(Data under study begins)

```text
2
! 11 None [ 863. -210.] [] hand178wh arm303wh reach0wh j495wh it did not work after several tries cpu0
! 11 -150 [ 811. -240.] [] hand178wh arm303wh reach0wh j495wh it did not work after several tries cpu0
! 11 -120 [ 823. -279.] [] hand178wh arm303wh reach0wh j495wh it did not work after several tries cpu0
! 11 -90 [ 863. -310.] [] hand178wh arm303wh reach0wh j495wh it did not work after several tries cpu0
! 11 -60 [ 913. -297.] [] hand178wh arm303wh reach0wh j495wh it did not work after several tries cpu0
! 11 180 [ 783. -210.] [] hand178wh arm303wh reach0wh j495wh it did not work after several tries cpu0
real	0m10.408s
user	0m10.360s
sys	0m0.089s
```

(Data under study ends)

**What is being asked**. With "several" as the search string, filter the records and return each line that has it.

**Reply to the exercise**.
! 11 None [ 863. -210.] [] hand178wh arm303wh reach0wh j495wh it did not work after several tries cpu0
! 11 -150 [ 811. -240.] [] hand178wh arm303wh reach0wh j495wh it did not work after several tries cpu0
! 11 -120 [ 823. -279.] [] hand178wh arm303wh reach0wh j495wh it did not work after several tries cpu0
! 11 -90 [ 863. -310.] [] hand178wh arm303wh reach0wh j495wh it did not work after several tries cpu0
! 11 -60 [ 913. -297.] [] hand178wh arm303wh reach0wh j495wh it did not work after several tries cpu0
! 11 180 [ 783. -210.] [] hand178wh arm303wh reach0wh j495wh it did not work after several tries cpu0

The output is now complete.